- Interactive map of Dasu Dam
- Country: Pakistan
- Location: Dasu, Kohistan District, Khyber Pakhtunkhwa Province
- Coordinates: 35°19′02.16″N 73°11′35.78″E﻿ / ﻿35.3172667°N 73.1932722°E
- Purpose: Power, water supply
- Status: Under construction
- Construction began: January 2020
- Opening date: Dec 2027 (est.)
- Construction cost: $6.2 billion (stage I)
- Owner: Government of Pakistan
- Operator: Water and Power Development Authority (WAPDA)

Dam and spillways
- Type of dam: Gravity, roller-compacted concrete
- Impounds: Indus River
- Height: 242 m (794 ft)
- Length: 570 m (1,870 ft)

Reservoir
- Total capacity: 1,410,000,000 m^{3} (1,140,000 acre⋅ft)

Dasu Hydropower Plant
- Coordinates: 35°17′47.03″N 73°12′44.59″E﻿ / ﻿35.2963972°N 73.2123861°E
- Commission date: 2027 (stage I)
- Hydraulic head: 171.59 m (563.0 ft)
- Turbines: Stage I: 6 x 360 MW Francis-type Stage II: 6 x 360 MW Francis-type
- Installed capacity: 4,320 MW
- Annual generation: 21 TWh

= Dasu Dam =

Dam in Pakistan

The Dasu Dam is a large (largest run of the river dam in world) hydroelectric gravity dam currently under construction on the Indus River near Dasu in Kohistan District, Khyber Pakhtunkhwa Province, Pakistan. It is developed by Pakistan Water and Power Development Authority (Wapda), as a key component of the company's Water Vision 2025. The project was started in 2017 but faced a delay due to funds and land acquisition disputes. Work resumed in 2020 after land acquisition and arrangements of funding facility, the World Bank agreed to contribute $700 million of the $4.2 billion as the pakistan government decided to proceed ahead with the construction of the project, as part of the WAPDAs vision 2025.

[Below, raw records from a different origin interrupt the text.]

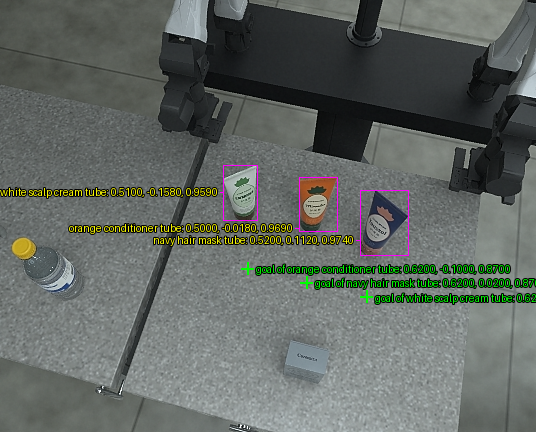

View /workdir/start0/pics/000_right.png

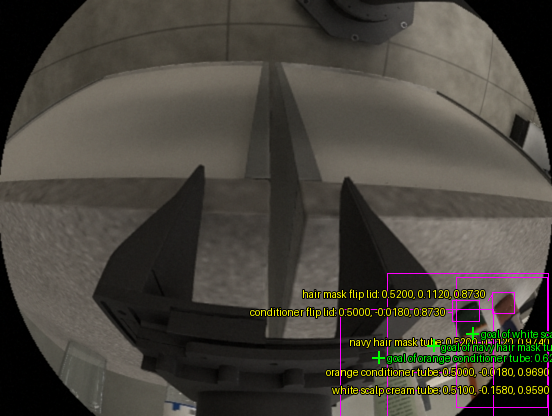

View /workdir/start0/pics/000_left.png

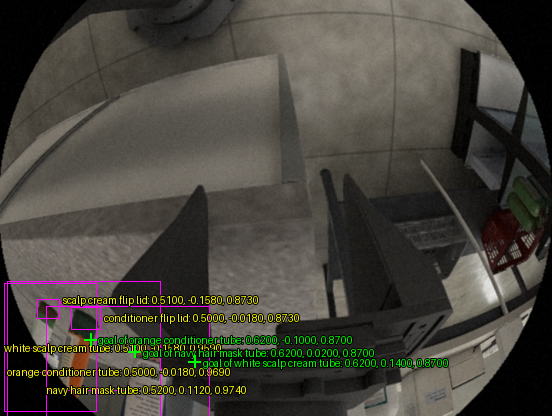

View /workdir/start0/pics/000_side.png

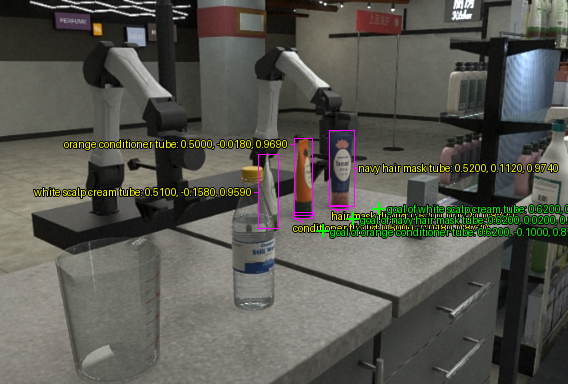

The 242 m tall dam will support a 4,320 MW hydropower station, to be built in two 2,160 MW stages.
The plant is expected to start generating power in 2029, and stage-I is planned to complete by 2029.

Water from the reservoir will be diverted to the power station located about 3.5 km downstream.

== Timeline ==
Dasu dam proposal was approved in 2001, as part of Government of Pakistan's Vision 2025 program. Feasibility study was completed in 2009.

The first stage was approved by the executive committee of the National Economic Council on 29 March 2014. It will cost an estimated $4.278 billion. Former Prime Minister Nawaz Sharif attended the dam's groundbreaking ceremony on 25 June 2014.

Contracts for preparatory works of the project were awarded in the first half of 2015, and early construction works actually started in June 2017.

The main civil works, undertaken by China Gezhouba Group Company Limited, started in February 2018. Work on the water diversion tunnel was inaugurated December 2018.

In November 2019, WAPDA signed a Rs52.5 billion contract with a Chinese joint-venture, regarding electro-mechanical works. This contract includes design, supply and installation of the first stage's six 360 MW turbines, along with their generators, and transformers.

As of December 2020, construction activities on the Main Civil Works (02 diversion tunnels, underground powerhouse, access tunnels), Right Bank Access Road, the relocation of Karakoram Highway, Project Colony, 132 kV transmission line, and Resettlement Sites for affected people are underway.

== Funding ==
The project cost was revised from an initial Rs486.093 billion to Rs510.980 billion, mainly because of escalation of land cost.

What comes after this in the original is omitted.